If you’re about to start a business you have a choice about how to structure it. Structuring means how you set up the legal instruments (i.e. trust deeds and contracts) and entities (companies, partnership, joint ventures) to conduct the business. One option is to trade through a company that is the trustee of a trading trust. It is a popular structure and the Productivity Commission estimated in 2013 that there were 254,000 trading trusts in Australia (Business Set-up, Transfer and Closure Report).
A legal device where a trustee holds property on behalf of beneficiaries for a purpose defined by its governing legal instrument (i.e. trust deed)
What is a trading trust?
A trust over the goodwill and assets of a business where the trustee conducts the business in accordance with a legal instrument (i.e. trust deed)
What are the different forms of trading trust?

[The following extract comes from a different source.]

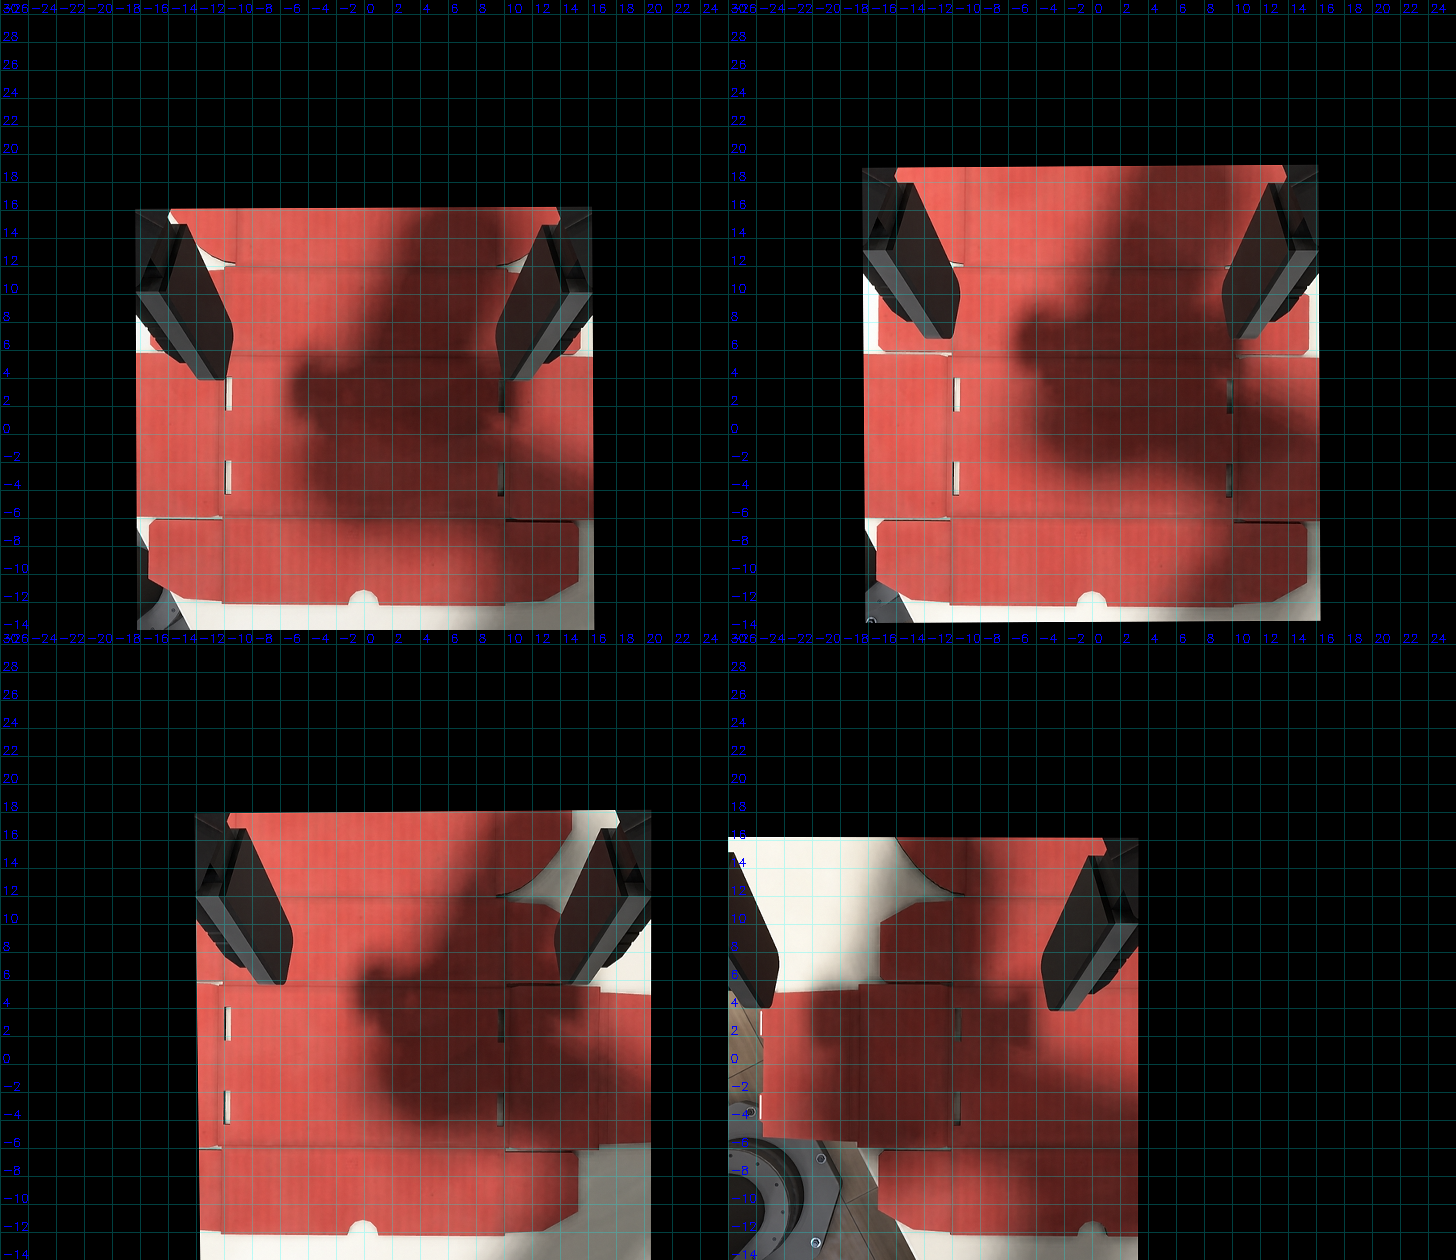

You can set up a unit trust or a discretionary trust.
What are the advantages of a trading trust?
- Confidentiality of trading information
- A trust is not a taxable entity
- There is flexibility to deal with changing circumstances, such as changing trustee or beneficiaries
- Trust property is generally not available to creditors in the event of insolvency (caveat to this point discussed below)
What are the disadvantages of a trading trust?
- Tax advantages may be illusory for small-to-medium sized enterprises because of administration costs
- The asset protection advantage may be pierced
- Under the Family Law Act trusts may be pierced
- Disentangling a structure may be expensive and problematic
What is the value of a trading trust for asset protection?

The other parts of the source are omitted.